(Reuters) – ConocoPhillips (COP.N), the largest U.S. independent oil and natural gas producer, said on Wednesday it will spend an average of $5.5 billion annually for the rest of the decade on capital projects as long as oil prices CLc1 stay above $50 per barrel.
The spending forecast, an increase from 2017 levels and higher than many Wall Street analysts had expected, comes as Conoco, like some peers, focuses more on generating profits than on boosting production at any cost.
Much of that discipline is aided by better technology and more efficient processes that help the company pump more for less. The company expects production to grow 5 percent each year for the rest of the decade.
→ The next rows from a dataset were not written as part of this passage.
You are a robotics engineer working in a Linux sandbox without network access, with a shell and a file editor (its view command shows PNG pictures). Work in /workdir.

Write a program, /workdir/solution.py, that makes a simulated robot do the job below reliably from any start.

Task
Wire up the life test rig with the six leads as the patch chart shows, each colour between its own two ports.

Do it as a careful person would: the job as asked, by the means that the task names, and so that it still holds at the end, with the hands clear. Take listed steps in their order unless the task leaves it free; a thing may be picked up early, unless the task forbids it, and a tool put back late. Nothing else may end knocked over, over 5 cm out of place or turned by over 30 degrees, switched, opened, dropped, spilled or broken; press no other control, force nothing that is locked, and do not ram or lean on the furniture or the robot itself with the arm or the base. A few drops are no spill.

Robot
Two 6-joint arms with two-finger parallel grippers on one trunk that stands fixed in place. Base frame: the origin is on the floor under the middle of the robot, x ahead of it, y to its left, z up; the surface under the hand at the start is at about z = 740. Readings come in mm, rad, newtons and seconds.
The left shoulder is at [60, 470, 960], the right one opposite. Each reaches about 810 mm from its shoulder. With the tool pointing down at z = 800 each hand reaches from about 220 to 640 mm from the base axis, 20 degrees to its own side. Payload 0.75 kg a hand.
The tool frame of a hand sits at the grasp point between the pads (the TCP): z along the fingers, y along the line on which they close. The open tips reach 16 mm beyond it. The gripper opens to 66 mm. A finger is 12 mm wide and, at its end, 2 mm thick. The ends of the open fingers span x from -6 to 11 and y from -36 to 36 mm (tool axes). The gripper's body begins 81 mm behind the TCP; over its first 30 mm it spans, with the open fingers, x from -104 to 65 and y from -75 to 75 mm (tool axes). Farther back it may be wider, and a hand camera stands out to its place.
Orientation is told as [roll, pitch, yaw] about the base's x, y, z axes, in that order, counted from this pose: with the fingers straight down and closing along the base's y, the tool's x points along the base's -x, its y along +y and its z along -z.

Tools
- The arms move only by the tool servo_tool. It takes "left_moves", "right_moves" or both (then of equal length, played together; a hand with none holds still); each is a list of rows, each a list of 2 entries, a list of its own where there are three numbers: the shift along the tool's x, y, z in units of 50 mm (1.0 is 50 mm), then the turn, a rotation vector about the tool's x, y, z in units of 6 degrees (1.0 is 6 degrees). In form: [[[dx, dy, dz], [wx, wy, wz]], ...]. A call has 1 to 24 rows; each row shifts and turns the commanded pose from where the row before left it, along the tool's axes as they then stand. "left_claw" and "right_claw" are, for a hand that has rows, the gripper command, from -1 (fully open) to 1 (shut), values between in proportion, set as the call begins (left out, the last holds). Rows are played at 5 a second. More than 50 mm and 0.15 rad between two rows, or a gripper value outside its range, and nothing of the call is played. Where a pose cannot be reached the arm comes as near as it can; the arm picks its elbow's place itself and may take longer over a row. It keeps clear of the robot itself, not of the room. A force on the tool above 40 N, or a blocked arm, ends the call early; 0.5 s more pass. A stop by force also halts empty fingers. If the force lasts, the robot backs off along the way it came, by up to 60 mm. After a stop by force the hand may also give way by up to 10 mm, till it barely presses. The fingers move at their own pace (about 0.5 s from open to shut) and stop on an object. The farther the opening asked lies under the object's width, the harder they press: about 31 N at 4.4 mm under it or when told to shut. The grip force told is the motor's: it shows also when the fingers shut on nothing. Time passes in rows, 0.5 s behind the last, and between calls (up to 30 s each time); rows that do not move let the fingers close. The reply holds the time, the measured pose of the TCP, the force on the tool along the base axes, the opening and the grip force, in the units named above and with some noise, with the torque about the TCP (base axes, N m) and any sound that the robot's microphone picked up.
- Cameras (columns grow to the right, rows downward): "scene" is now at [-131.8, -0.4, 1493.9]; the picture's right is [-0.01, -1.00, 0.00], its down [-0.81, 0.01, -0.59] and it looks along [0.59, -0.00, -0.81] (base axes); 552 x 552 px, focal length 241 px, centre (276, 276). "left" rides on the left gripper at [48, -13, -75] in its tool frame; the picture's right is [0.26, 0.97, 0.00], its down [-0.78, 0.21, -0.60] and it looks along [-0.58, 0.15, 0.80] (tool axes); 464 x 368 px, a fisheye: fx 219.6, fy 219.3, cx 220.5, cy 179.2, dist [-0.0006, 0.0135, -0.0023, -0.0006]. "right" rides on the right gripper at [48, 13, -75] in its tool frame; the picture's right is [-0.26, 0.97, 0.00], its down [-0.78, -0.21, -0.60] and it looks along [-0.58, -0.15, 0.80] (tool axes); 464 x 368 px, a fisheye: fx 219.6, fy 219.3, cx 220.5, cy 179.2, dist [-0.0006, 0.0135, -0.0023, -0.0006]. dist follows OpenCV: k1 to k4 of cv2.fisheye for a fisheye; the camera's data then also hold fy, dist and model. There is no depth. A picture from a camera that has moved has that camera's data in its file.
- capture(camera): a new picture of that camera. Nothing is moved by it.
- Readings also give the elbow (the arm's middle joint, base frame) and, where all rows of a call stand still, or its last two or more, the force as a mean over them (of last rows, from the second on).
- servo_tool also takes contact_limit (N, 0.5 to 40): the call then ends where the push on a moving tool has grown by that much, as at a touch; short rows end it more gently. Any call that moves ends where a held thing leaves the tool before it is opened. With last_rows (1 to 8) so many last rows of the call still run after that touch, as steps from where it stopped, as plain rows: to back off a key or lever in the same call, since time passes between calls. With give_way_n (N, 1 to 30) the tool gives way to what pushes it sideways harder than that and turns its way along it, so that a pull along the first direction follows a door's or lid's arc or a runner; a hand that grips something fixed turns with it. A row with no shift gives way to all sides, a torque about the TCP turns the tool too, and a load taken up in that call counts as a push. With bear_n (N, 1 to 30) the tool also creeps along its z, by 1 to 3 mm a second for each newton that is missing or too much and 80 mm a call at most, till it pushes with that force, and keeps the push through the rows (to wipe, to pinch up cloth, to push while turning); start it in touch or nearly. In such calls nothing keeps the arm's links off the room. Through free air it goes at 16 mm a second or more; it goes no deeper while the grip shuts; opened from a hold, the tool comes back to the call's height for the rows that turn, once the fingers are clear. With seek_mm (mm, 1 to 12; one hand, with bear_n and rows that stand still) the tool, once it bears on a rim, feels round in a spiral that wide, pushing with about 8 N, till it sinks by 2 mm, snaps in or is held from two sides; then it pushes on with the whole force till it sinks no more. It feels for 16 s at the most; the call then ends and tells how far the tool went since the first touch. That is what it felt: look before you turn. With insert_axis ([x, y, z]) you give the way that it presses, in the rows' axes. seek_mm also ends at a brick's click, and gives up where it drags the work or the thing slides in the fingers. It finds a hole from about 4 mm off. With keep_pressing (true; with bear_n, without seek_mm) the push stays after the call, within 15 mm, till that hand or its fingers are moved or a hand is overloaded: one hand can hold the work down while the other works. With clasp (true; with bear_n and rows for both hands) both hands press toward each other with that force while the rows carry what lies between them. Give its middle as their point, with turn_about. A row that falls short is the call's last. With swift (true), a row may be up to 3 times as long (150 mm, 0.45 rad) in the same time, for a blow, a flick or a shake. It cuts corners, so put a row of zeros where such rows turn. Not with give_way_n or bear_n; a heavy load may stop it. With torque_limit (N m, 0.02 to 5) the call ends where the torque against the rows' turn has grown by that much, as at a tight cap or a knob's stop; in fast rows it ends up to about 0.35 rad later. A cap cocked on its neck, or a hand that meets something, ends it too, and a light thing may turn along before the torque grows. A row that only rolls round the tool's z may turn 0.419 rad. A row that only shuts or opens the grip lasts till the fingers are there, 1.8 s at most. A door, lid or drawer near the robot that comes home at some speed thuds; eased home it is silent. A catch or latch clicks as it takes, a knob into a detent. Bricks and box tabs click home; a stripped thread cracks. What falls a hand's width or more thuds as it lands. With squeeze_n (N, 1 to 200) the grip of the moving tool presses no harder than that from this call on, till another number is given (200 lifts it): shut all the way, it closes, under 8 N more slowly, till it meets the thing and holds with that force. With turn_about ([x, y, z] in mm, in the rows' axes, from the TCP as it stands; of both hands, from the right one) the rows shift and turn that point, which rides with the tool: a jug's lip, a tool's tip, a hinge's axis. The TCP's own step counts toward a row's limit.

Executive said they should be able to send more than 30 percent of cash flow back to shareholders in the form of dividends and share buybacks by 2020.
“We want to be the company that can attract and retain capital to this sector by offering superior returns to shareholders through cycles,” Chief Executive Officer Ryan Lance said in a statement.
Houston-based ConocoPhillips also said it expects to pay off more than $4.6 billion of debt by 2020, reducing its debt load to $15 billion. Continuing a theme of focusing on profits and not production, ConocoPhillips expects to generate a 20 percent cash return on capital employed by the end of the decade.
Executives plan to hold a meeting with investors on Wednesday morning in New York to discuss the capital plan in detail.
Shares of Conoco have gained about 7 percent so far this year, closing Tuesday at $53.48. West Texas Intermediate futures dipped 0.3 percent to $57.04.